“Why am I so tired?” That is a question I ask myself on a daily basis.
“Why can’t I just wake up?” I wonder to myself, “Do other moms feel like this? probably not, other moms are better than I am, other moms get more sleep. Other moms are ‘super’ in comparison to me.”
“Why am I always tired?” I ask myself as I decide wether or not I should wear yoga pants again for the 4th day in a row. “Maybe because Little Bear thinks it’s his job to try and figure out a way to be permanently affixed to my boob….I don’t know, maybe that’s why.”
” Gosh, I’m so exhausted! Why?! Maybe because Bug refuses to go to bed at night and some nights its 10 before I can get her to fall asleep. How many times does one little person need to go to the bathroom?! Some nights I feel like I’m living in the book ‘Go the F to sleep’ [WARNING: excessive use of the F- word but as a parent, very- extremely relatable]….Yes, that could be it, but even on the worst nights she’s asleep by 9:30 or 10:00″
“Maybe it’s because I’m up till 1:00 A.M. working on my blog because that’s my only quiet time. No, I was tired before I started my blog.”
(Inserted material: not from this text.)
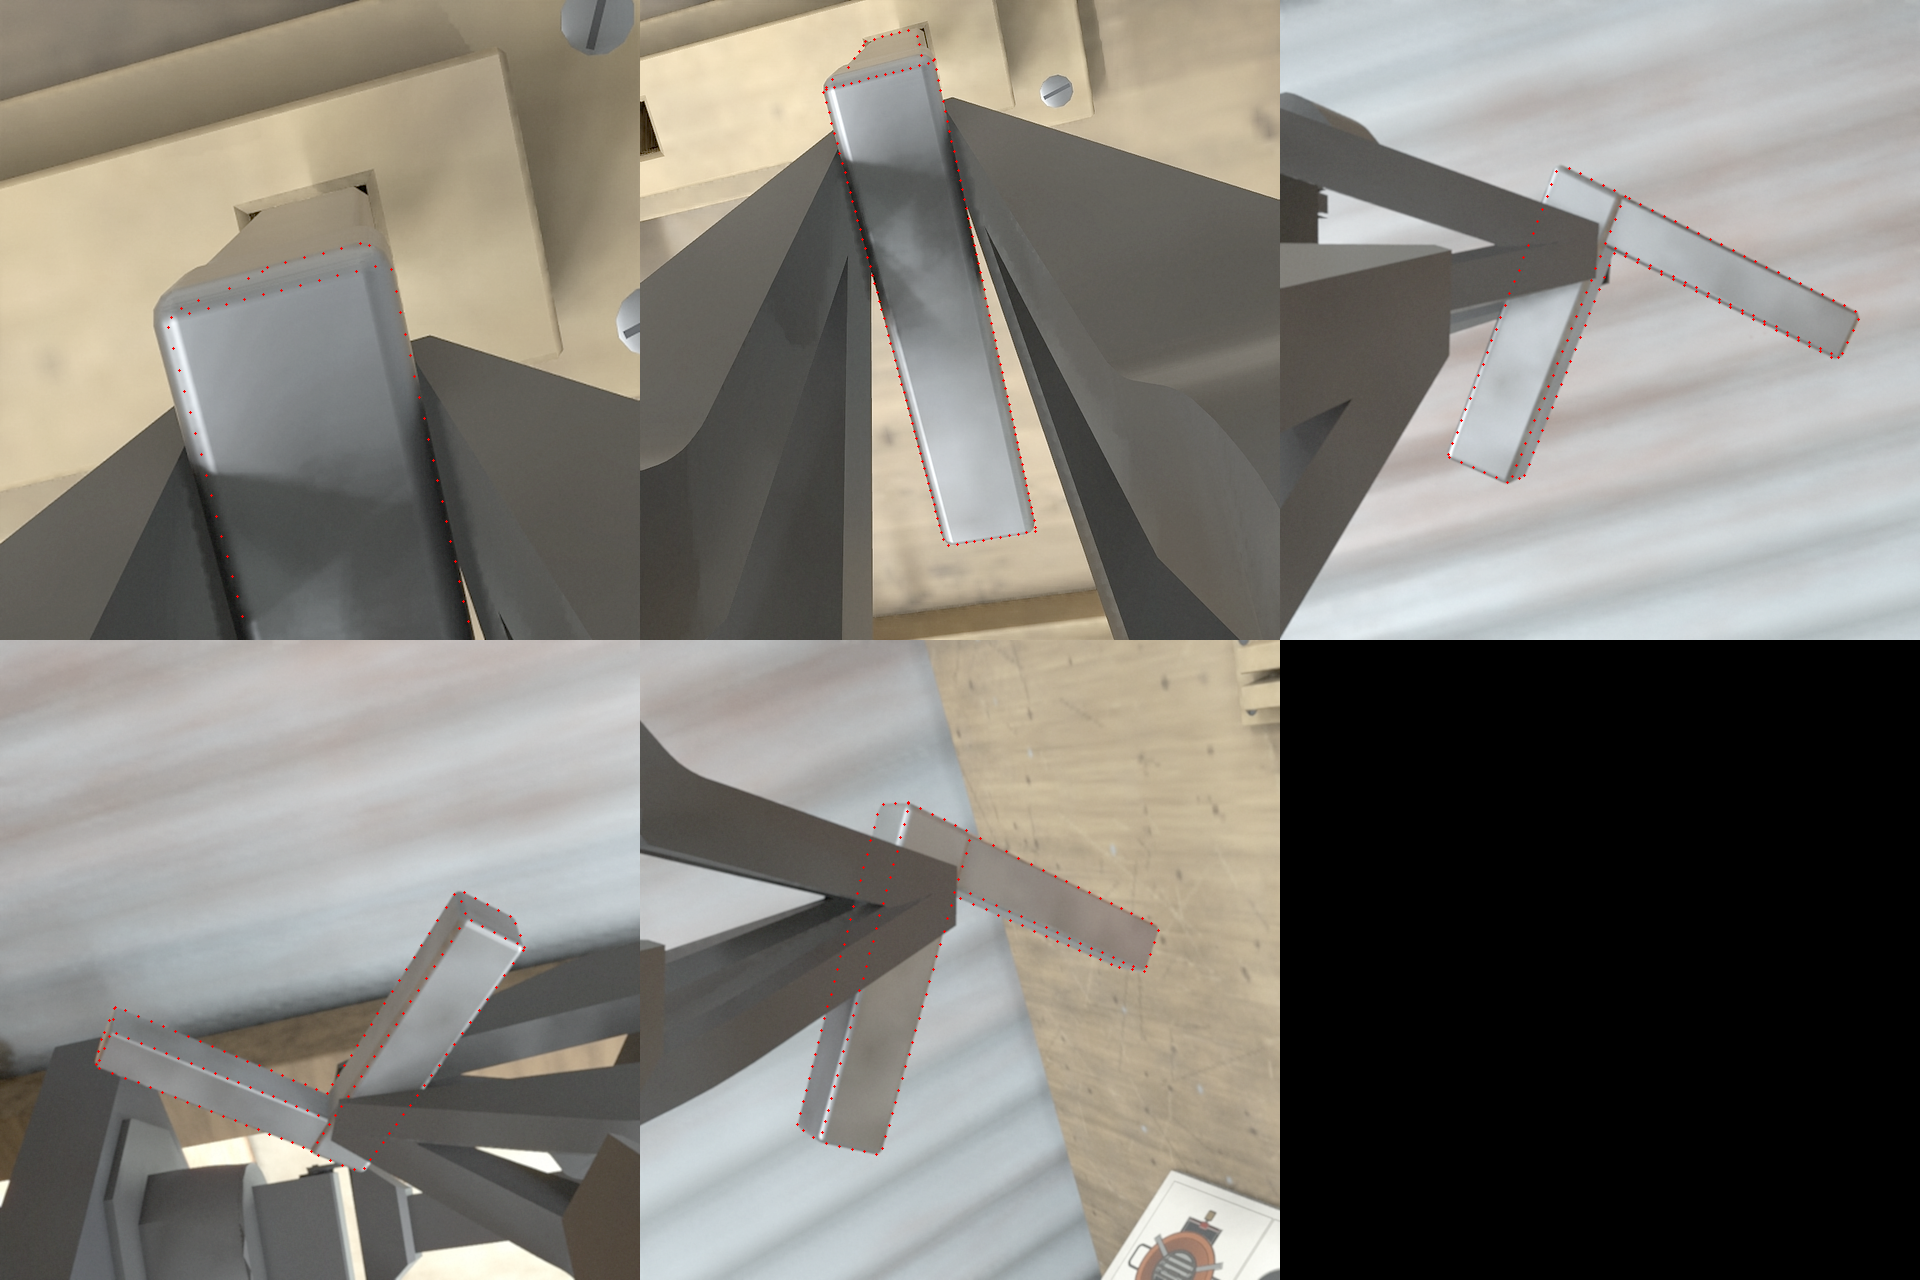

“I always wake up and try and spend time time with Husband when he gets home from work around 5:45 because lately, thats the only time we have to ourselves. Yeah, but even on a good day Bug and Little Bear are up by 7:00 making their morning demands for food and attention. So it’s not that much of a difference.”
“I can hardly keep my eyes open! the kids kept getting into bed with me last night. I kept putting them back in their beds but the next thing I knew, I was sandwiched between them again. The other night I woke up curled up at the end of the bed because they had taken up all the other space.”
“I can’t seem to get anything done because I’m so flipping tired! did I shower today?, Brush my teeth?, Put on deodorant?, Makeup! What’s that? Tomorrow I’m going to the gym, that might help.”
“I am so crabby today…I was crabby yesterday too…And the day before yesterday…Am I always crabby? I’m just so tired! And the kids just won’t let up! In their defense, they are kids and kids usually don’t let up.”
“I miss working outside of the home. I feel like everything I do here with the kids is just to survive and I’m still tired!”
“Oh, I know why I’m so tired. I’m a mom. get used to it self. you have at least 18 more years of this but that’s optimistic thinking because you know despite all the struggles and the constant fatigue, these little monsters are your everything and to deny them or yourself the joy of more siblings is not going to happen. ”
It doesn’t really matter what you do. You could be a stay at home mom or a mom working outside of the home. Being a mom is a labor of love. You are CONSTANTLY laboring out of love for your children so you are constantly tired. The light at the end of the tunnel is when you are old and you become an empty nester! Then, you will be old and if you are anything like my mom, you will still have your kids around making demands (love you mom!)….So really, from here on out, you will always be tired…Welcome to your new body! Embrace it. Good luck, and here’s to the weekends away from your children when you end up sleeping the entire time in preparation for the next 3-6 months of pure exhaustion.
It’s all totally worth it because you get to raise interesting, hilarious, exhausting little people and they love you unconditionally and you love them too…At least most of the time.